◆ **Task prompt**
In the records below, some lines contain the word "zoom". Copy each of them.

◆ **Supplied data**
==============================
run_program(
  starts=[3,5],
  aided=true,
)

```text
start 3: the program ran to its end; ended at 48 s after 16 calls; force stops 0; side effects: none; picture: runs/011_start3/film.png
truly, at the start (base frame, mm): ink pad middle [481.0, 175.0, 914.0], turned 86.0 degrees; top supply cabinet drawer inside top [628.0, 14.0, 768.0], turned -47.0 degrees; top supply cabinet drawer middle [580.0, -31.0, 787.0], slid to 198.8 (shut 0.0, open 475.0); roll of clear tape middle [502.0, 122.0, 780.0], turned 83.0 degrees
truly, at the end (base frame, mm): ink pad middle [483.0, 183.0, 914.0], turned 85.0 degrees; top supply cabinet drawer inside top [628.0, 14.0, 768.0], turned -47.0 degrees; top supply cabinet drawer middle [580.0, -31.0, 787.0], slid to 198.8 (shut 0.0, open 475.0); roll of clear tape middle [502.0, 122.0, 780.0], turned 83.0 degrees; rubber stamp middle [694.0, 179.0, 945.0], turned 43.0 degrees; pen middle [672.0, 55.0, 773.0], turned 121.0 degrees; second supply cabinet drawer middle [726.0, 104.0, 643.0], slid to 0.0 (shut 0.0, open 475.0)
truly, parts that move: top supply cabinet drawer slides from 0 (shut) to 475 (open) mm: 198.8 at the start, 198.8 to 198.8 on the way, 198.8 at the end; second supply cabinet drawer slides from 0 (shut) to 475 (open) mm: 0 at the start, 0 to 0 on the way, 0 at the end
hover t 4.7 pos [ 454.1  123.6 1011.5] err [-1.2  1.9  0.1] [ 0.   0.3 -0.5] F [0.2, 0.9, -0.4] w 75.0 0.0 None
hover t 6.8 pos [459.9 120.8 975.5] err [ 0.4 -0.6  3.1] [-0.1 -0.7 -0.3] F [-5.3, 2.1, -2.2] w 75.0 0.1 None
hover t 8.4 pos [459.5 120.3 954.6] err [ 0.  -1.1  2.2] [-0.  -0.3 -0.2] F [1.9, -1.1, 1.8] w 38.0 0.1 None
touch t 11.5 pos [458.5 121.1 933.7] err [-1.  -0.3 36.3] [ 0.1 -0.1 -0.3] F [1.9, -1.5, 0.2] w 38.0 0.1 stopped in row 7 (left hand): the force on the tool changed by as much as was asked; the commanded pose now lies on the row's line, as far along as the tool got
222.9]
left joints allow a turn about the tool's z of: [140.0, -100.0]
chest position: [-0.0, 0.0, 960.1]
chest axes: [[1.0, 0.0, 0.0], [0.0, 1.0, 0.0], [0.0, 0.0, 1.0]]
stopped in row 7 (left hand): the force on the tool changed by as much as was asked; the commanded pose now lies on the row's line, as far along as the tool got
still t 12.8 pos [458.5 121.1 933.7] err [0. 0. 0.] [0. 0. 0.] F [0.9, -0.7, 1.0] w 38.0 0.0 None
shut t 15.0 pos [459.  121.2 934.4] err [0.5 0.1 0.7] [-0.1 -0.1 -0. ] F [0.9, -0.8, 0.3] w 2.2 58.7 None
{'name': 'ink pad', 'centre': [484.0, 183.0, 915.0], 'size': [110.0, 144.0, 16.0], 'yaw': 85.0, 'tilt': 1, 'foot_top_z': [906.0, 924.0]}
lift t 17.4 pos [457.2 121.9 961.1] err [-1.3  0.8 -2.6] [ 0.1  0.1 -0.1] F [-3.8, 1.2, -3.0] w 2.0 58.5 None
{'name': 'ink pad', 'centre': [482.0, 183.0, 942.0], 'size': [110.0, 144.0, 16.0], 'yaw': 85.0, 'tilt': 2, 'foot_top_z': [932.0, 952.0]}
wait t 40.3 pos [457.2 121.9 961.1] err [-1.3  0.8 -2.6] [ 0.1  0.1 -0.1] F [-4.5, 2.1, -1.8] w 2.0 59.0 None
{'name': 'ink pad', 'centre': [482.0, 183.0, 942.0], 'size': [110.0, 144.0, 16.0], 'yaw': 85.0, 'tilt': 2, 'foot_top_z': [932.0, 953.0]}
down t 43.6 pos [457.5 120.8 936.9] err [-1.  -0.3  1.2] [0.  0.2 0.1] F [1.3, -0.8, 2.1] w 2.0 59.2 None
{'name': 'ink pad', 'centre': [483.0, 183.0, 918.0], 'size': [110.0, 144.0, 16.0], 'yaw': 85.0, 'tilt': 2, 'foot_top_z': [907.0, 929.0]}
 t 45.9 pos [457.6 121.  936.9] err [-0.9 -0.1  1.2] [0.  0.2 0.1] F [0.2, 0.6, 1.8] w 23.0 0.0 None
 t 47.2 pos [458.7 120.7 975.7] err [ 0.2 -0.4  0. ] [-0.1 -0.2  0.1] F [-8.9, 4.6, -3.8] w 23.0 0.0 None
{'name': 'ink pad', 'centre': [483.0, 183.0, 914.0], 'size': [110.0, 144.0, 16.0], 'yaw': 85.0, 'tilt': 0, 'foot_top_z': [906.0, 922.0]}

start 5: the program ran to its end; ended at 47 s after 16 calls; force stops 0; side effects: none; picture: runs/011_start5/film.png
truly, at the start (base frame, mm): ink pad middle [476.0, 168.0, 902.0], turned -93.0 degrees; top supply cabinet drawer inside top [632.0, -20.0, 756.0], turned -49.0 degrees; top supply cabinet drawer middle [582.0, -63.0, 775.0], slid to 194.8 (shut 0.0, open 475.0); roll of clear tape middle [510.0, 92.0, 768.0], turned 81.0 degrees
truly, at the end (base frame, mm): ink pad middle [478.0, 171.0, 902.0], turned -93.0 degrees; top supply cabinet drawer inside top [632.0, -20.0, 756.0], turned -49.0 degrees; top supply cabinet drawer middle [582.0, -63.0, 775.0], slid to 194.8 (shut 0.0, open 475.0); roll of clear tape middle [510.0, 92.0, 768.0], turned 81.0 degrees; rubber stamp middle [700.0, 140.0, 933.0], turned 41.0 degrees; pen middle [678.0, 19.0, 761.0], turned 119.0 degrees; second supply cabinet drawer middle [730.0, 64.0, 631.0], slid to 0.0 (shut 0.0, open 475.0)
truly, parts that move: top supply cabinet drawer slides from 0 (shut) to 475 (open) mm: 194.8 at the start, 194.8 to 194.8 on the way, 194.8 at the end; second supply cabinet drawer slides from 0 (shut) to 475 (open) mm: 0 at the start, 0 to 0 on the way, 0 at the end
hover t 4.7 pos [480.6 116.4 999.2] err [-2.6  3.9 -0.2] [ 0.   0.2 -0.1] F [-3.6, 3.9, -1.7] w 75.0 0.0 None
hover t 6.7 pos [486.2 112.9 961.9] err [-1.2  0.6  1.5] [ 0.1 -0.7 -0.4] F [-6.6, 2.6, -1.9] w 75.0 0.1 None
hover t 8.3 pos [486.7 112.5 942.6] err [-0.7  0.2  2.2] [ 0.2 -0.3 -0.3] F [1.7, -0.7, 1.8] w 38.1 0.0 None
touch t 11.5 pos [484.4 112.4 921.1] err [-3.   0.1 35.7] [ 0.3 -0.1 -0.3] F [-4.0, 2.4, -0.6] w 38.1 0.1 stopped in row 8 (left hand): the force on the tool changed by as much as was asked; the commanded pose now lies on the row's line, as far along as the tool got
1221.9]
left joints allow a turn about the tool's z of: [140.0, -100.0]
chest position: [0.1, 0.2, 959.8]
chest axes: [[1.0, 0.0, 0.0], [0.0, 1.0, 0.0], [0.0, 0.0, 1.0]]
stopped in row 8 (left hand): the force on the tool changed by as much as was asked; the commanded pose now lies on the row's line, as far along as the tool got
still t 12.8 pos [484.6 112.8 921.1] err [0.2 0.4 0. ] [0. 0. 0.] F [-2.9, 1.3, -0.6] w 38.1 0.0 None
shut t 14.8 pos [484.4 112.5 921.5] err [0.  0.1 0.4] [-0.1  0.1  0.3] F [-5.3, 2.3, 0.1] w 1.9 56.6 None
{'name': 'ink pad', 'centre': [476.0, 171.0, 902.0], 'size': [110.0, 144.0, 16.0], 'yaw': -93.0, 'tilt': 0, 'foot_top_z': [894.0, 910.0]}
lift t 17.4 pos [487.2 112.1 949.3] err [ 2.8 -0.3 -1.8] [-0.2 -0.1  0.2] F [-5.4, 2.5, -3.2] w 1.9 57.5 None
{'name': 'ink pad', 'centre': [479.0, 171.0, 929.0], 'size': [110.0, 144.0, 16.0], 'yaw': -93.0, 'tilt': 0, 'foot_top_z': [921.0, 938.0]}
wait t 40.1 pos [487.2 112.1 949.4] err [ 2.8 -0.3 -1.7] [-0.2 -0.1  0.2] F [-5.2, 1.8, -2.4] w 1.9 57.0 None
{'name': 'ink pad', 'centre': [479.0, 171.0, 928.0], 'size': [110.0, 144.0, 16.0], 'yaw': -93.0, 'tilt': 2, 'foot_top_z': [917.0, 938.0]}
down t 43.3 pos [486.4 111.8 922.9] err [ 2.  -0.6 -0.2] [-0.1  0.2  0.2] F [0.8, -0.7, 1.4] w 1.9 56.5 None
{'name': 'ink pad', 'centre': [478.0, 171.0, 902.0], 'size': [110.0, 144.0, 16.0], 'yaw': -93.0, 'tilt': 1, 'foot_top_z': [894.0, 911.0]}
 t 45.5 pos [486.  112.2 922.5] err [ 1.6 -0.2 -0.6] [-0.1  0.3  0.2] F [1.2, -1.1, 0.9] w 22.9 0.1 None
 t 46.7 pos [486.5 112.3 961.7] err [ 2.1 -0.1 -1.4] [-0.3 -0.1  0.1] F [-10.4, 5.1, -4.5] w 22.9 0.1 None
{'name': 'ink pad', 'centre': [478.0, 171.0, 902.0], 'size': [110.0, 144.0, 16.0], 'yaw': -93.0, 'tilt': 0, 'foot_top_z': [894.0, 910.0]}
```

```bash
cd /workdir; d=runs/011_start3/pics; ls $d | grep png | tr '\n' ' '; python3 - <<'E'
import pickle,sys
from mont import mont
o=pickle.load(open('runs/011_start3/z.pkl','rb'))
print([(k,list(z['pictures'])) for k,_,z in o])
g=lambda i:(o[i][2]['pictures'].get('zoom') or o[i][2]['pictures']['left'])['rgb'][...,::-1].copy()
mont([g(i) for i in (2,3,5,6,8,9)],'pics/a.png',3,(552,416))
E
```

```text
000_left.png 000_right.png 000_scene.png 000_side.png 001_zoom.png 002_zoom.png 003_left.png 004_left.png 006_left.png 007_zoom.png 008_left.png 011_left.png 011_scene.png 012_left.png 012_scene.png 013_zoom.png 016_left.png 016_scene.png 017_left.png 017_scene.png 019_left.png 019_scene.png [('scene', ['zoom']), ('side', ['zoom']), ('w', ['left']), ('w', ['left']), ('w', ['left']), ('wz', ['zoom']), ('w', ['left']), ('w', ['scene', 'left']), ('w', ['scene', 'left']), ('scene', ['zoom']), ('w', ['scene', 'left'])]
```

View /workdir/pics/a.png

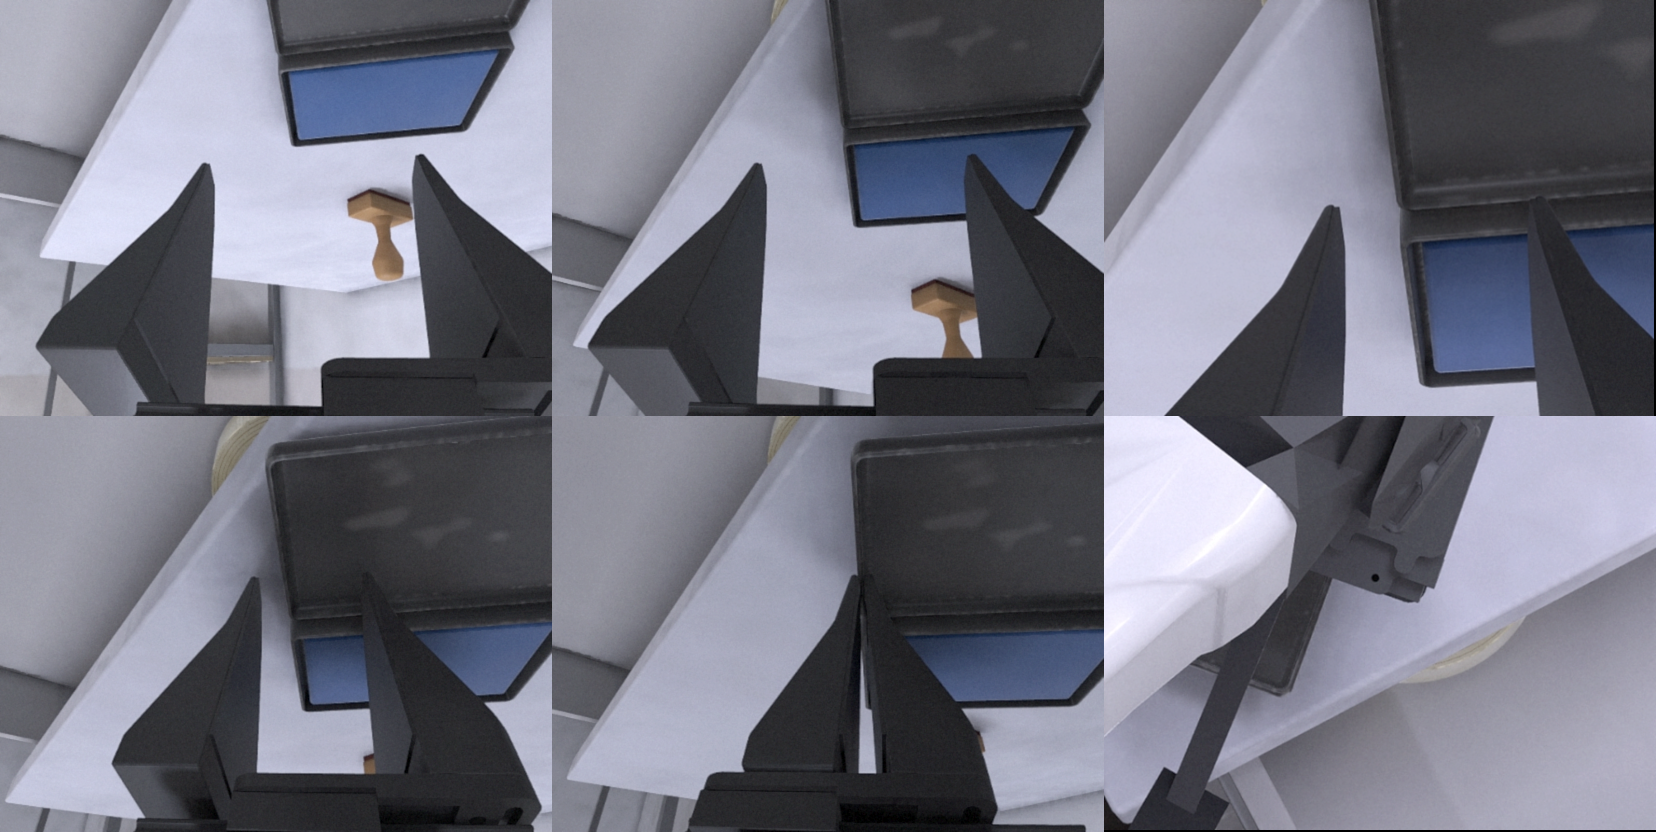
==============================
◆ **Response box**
g=lambda i:(o[i][2]['pictures'].get('zoom') or o[i][2]['pictures']['left'])['rgb'][...,::-1].copy()
000_left.png 000_right.png 000_scene.png 000_side.png 001_zoom.png 002_zoom.png 003_left.png 004_left.png 006_left.png 007_zoom.png 008_left.png 011_left.png 011_scene.png 012_left.png 012_scene.png 013_zoom.png 016_left.png 016_scene.png 017_left.png 017_scene.png 019_left.png 019_scene.png [('scene', ['zoom']), ('side', ['zoom']), ('w', ['left']), ('w', ['left']), ('w', ['left']), ('wz', ['zoom']), ('w', ['left']), ('w', ['scene', 'left']), ('w', ['scene', 'left']), ('scene', ['zoom']), ('w', ['scene', 'left'])]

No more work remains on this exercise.